A quick glance in the Science and Health sections of any major newspaper reveals how enamored mainstream culture in the United States has become with evolutionary neuropsychology. Over the last two decades, this scientific paradigm has been popularized to justify “common sense” notions about human sociality and behavior, especially the idea that the human brain is “hardwired” by, or for, [End Page 64] gender, race, sexuality, and the like. The notions that bisexuality in men does not exist, that women are wired to find sexual submission arousing, and that ethnocentrism is the result of ancient chemical distributions in the brain that promote trust only toward one’s “in-group” are among neuropsychology’s greatest hits. As a result, racism, sexism, and the violence that often results from these are regularly legitimated and naturalized.

It is this search for a one-to-one correlation between brains and behavior that Rebecca Jordan-Young attacks so viscerally in Brain Storm: The Flaws in the Science of Sex Differences. She targets one particularly beloved story in her analysis—the notion that prenatal hormone exposures permanently sexually differentiate the brain. Jordan-Young’s stated goal is not to answer questions, but rather to “question answers”—specifically regarding what scientists assume to know about differences in the brains of men and women, heterosexuals and homosexuals, or what may be called “androphiles” and “gynephiles.”

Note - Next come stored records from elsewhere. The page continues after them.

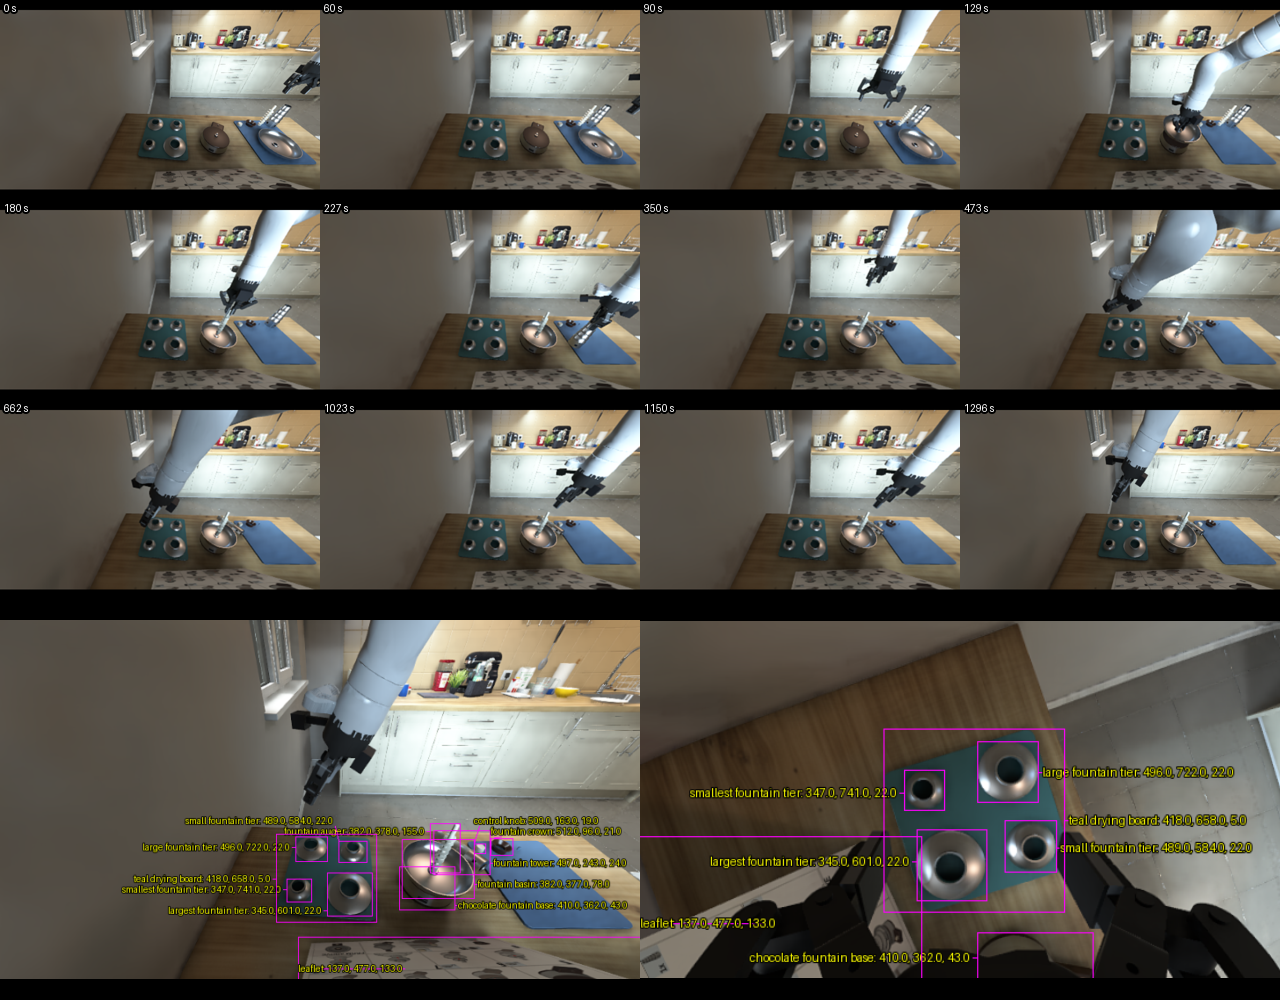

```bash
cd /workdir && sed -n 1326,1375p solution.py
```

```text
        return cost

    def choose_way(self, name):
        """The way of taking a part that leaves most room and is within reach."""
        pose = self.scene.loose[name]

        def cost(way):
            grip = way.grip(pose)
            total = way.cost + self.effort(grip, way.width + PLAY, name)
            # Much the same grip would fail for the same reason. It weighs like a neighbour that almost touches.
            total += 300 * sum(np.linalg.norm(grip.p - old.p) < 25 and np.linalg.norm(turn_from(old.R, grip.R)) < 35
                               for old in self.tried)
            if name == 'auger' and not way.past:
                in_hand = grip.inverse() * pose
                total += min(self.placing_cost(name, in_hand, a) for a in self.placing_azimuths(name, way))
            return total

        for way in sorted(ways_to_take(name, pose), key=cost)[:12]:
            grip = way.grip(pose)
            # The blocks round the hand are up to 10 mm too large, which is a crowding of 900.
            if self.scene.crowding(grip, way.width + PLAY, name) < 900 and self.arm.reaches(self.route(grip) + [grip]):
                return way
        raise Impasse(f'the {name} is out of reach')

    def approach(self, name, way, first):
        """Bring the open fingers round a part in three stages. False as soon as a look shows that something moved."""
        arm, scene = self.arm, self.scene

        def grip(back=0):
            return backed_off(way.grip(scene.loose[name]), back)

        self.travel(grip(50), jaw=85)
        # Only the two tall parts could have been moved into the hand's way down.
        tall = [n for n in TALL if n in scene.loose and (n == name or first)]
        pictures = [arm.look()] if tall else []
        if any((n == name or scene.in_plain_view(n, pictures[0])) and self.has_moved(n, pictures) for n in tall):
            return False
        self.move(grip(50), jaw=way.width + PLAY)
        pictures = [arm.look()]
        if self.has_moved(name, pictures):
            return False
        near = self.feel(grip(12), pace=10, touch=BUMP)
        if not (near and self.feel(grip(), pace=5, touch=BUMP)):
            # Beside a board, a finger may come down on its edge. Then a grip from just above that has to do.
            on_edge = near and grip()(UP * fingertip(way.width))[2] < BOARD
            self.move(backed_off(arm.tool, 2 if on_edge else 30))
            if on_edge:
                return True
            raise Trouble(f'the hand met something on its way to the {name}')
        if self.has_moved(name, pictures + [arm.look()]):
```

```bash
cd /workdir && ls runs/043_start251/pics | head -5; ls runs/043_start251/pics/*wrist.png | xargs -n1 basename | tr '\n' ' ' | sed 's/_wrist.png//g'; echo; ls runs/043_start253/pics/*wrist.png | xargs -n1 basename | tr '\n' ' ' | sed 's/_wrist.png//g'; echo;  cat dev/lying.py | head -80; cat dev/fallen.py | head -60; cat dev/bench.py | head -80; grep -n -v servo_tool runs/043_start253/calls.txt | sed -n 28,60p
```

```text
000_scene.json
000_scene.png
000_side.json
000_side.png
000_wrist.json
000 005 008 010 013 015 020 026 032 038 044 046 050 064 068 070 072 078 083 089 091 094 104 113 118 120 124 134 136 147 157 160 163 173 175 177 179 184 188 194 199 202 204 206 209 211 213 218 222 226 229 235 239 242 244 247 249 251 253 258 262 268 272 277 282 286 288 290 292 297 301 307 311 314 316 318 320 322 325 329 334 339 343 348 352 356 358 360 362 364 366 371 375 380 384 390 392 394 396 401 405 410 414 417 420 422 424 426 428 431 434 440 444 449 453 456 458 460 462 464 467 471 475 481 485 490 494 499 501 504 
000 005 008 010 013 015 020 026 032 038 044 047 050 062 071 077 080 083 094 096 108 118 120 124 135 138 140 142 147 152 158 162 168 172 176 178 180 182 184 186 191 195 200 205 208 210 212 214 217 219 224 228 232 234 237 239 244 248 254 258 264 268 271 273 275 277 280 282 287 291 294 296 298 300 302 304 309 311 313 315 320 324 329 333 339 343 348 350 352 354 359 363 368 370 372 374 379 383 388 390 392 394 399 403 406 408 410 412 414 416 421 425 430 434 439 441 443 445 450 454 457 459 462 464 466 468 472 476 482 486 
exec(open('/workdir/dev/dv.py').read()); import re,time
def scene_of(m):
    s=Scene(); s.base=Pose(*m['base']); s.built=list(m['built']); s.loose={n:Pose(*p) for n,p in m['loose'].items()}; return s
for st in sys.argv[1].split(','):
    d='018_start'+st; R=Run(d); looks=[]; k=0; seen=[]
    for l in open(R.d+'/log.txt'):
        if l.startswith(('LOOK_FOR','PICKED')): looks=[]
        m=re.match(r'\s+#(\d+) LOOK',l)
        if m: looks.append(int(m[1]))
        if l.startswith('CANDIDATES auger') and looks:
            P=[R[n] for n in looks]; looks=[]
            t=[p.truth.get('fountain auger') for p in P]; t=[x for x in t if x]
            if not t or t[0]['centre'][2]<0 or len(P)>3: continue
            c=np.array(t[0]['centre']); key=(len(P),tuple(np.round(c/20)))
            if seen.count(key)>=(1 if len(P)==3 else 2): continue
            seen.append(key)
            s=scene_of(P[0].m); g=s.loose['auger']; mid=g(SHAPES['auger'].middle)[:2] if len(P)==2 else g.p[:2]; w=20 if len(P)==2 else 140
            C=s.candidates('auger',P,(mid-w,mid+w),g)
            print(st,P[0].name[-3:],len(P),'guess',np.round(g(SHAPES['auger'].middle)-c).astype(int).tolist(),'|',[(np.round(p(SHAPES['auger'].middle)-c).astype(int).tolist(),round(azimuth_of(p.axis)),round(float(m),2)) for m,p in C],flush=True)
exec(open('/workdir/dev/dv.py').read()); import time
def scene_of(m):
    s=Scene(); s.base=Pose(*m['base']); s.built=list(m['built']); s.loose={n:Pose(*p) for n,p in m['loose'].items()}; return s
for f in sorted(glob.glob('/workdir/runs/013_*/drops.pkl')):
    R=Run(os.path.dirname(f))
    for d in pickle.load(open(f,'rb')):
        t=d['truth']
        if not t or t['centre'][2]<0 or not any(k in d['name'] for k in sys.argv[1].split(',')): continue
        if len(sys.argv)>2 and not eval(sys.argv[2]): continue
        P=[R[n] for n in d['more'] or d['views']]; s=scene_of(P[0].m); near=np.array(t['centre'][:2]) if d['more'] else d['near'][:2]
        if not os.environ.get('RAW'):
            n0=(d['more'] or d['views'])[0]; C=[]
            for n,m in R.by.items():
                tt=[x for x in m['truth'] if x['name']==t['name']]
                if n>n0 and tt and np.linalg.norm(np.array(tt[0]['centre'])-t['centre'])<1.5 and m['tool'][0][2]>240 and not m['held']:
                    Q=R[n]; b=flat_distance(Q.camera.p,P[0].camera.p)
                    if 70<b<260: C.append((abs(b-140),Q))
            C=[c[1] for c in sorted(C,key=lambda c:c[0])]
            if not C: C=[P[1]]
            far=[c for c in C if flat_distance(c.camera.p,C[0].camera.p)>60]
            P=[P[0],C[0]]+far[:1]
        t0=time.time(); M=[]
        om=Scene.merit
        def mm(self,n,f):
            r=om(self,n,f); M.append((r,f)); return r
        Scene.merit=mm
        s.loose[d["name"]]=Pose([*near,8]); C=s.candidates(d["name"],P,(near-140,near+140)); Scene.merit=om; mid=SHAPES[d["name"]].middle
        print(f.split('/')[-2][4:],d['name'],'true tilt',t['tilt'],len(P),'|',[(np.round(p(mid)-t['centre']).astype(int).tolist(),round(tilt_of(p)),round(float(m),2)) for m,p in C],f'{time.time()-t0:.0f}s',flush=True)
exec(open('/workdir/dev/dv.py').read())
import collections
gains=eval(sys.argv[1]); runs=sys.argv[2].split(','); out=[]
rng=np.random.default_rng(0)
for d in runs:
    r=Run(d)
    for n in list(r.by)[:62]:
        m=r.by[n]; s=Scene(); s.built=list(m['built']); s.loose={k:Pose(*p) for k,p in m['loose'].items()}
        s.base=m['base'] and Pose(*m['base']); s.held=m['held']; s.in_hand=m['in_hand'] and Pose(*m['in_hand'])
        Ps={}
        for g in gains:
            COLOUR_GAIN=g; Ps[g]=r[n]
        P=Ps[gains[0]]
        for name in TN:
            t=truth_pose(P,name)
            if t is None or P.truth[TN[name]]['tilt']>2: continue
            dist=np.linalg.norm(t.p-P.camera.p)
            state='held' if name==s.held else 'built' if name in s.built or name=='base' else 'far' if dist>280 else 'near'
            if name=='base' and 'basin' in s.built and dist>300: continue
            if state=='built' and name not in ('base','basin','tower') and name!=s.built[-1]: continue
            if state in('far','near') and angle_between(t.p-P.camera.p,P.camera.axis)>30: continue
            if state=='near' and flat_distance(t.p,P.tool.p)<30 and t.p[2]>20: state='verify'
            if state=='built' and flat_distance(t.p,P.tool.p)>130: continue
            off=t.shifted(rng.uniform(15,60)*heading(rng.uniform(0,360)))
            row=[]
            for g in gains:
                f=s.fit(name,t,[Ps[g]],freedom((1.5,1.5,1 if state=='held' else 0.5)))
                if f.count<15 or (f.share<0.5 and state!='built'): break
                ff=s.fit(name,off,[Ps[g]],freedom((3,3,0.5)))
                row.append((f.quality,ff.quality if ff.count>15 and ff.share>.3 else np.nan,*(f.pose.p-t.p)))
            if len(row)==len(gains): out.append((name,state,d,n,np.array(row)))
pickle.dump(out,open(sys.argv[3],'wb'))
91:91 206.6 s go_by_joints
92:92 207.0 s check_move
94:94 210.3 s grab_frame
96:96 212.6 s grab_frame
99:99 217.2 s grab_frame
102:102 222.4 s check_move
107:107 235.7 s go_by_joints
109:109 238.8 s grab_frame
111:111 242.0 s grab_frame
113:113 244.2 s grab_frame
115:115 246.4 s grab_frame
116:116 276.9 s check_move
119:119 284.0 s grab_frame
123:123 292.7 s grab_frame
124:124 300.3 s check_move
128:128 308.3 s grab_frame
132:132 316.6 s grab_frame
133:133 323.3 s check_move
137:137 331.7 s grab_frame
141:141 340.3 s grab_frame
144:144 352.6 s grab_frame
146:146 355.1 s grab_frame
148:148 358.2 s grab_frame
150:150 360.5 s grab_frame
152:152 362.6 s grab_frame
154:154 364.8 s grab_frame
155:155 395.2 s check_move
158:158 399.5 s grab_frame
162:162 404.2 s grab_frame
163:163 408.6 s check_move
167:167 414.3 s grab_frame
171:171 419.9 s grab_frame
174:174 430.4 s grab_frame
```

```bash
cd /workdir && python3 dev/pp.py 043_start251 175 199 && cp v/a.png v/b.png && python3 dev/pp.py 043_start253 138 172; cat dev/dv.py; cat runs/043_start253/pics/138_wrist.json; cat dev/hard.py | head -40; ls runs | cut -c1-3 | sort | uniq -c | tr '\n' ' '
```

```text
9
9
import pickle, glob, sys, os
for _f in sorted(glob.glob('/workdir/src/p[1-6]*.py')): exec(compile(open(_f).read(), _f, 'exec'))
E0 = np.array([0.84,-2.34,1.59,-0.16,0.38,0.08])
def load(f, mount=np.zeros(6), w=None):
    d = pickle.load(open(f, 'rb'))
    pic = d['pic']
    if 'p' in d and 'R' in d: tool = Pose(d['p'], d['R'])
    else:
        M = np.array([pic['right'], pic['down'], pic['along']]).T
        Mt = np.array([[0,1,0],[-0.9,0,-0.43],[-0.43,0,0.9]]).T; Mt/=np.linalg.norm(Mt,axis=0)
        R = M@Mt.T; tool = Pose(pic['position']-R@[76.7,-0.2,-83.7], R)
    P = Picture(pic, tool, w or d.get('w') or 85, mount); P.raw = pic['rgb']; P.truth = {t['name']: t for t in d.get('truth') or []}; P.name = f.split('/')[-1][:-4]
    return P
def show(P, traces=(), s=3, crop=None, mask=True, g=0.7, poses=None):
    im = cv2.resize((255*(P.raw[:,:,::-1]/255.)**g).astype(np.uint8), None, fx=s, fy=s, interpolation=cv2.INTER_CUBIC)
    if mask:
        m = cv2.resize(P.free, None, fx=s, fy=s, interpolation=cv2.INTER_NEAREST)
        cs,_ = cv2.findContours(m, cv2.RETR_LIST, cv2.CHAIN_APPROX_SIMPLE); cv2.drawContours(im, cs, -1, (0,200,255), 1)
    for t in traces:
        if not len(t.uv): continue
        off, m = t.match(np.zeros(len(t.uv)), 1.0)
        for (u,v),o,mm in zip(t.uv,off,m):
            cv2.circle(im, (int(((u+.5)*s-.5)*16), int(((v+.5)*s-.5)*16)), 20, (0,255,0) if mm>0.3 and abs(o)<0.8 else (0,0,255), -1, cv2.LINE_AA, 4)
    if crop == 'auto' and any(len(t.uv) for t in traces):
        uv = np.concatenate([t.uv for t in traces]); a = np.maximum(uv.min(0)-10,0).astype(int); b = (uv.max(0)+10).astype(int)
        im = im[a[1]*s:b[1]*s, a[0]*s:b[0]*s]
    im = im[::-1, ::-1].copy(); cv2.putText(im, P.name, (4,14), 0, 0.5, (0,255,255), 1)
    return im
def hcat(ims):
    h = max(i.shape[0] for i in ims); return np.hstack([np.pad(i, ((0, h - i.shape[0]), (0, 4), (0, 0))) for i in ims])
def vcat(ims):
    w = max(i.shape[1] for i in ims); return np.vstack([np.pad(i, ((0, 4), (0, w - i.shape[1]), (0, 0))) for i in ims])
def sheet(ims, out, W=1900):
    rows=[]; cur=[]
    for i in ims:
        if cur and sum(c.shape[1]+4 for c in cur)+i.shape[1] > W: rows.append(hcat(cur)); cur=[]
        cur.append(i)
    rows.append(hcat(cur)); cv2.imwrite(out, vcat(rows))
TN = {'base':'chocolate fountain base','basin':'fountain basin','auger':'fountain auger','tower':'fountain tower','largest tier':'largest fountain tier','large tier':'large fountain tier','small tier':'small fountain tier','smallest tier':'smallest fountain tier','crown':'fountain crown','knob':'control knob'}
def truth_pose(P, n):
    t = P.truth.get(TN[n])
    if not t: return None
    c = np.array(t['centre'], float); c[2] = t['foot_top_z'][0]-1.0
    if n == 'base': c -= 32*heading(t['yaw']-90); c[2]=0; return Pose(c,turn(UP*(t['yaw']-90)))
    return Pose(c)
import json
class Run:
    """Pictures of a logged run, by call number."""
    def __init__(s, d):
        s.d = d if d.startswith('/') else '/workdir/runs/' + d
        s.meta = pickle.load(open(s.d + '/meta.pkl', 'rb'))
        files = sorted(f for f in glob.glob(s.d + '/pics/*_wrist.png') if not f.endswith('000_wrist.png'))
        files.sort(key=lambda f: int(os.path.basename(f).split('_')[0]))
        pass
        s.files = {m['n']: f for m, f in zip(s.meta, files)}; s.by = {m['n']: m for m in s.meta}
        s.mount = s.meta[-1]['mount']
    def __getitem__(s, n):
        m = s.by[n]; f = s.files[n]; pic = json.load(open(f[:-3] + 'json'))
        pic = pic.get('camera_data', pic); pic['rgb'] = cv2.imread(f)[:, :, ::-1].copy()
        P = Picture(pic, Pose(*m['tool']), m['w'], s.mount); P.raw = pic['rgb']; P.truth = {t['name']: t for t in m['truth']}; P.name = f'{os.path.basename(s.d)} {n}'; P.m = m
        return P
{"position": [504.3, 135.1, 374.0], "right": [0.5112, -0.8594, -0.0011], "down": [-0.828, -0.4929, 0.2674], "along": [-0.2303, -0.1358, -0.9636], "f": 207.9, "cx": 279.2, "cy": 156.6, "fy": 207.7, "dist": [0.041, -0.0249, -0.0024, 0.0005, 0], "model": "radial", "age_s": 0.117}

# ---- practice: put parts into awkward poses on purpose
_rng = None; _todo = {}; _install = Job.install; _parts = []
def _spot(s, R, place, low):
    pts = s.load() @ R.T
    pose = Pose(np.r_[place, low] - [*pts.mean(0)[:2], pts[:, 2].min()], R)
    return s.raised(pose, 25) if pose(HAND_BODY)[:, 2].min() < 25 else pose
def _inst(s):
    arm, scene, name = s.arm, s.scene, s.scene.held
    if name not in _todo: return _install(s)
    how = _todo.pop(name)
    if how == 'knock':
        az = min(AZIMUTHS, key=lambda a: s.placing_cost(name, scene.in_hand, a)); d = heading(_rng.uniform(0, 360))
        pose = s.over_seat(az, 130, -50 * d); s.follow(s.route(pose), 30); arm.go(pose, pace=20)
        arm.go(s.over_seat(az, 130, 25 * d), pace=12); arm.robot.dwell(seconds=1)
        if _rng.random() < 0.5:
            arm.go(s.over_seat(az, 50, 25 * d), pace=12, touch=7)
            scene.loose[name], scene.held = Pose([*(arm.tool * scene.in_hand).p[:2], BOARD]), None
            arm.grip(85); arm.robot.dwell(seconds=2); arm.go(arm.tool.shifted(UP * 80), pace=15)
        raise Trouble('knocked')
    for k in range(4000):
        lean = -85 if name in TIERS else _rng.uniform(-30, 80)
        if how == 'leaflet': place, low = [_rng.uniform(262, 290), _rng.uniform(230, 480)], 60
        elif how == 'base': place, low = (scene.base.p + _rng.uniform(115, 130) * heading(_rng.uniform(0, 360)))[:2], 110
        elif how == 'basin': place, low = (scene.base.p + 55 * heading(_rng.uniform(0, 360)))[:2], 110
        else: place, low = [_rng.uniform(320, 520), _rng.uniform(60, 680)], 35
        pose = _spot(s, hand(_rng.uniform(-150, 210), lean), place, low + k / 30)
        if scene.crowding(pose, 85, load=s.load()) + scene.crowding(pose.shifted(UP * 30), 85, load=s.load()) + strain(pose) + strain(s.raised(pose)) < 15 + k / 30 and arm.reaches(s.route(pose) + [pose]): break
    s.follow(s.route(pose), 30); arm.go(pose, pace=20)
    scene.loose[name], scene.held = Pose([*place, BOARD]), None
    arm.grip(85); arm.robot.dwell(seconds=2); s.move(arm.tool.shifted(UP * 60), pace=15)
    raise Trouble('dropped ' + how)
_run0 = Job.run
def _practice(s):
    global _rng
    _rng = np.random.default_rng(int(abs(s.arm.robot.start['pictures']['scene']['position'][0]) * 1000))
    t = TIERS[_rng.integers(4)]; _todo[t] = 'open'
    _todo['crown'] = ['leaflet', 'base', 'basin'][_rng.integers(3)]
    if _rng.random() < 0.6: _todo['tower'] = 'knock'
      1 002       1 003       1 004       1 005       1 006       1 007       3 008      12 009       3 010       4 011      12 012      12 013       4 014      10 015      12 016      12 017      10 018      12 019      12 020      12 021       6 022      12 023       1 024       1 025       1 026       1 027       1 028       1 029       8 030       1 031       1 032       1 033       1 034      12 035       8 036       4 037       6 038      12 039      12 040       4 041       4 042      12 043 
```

Beginning in the mid-twentieth century, the notion that early hormones “create permanent masculine or feminine patterns of desire, personality, temperament, and cognition” (xi) became clinically prolific. Psychologists like John Money and his archrival Milton Diamond were some of the first to utilize Brain Organization Theory or “BOT” to explain the essential and dimorphic nature of sexual difference. Over the second half of the twentieth century, BOT became the most popular explanation for everything from sexual orientation to social reproduction. The story goes like this: our brains are bathed in hormones in utero, there are only two ways they can be bathed, this hormonal bath becomes fixed neurologically, and for the rest of our lives we live out this binary destiny. Thus, BOT is really about discovering the truth of masculinity and femininity. But, as Jordan-Young provocatively inquires, how can we really ever define, let alone measure, such fuzzy concepts as “feminine sexuality” and “behavioral masculinization”?

Following other feminist pioneers like Anne Fausto-Sterling, Evelyn Fox Keller, and Karen Barad, Jordan-Young makes it clear that she is, first and foremost, a scientist. The business of this book is to tell the story of BOT, how it originated, how it has been manipulated and reified, and then to tear it apart, through a synthetic, critical, and thoroughly scientific analysis (which Jordan-Young half-jokingly acknowledges may be “passé” for many feminist and queer theorists today). Jordan-Young shows that almost all of the experiments that test BOT—from cohort studies that examine intersex conditions and the effect of diethylstilbestrol (DES) on fetal brain development to case-control studies which “work backward” from purportedly-distinct groups like gay and straight men—simply do not hold up to the scientific standards of reliability and validity. With devastating precision she shows that these studies do not measure the same variables or compare the same populations, and that due to these definitional and measurement issues and sloppy designs, they represent nothing more than folklore posing as empirical evidence.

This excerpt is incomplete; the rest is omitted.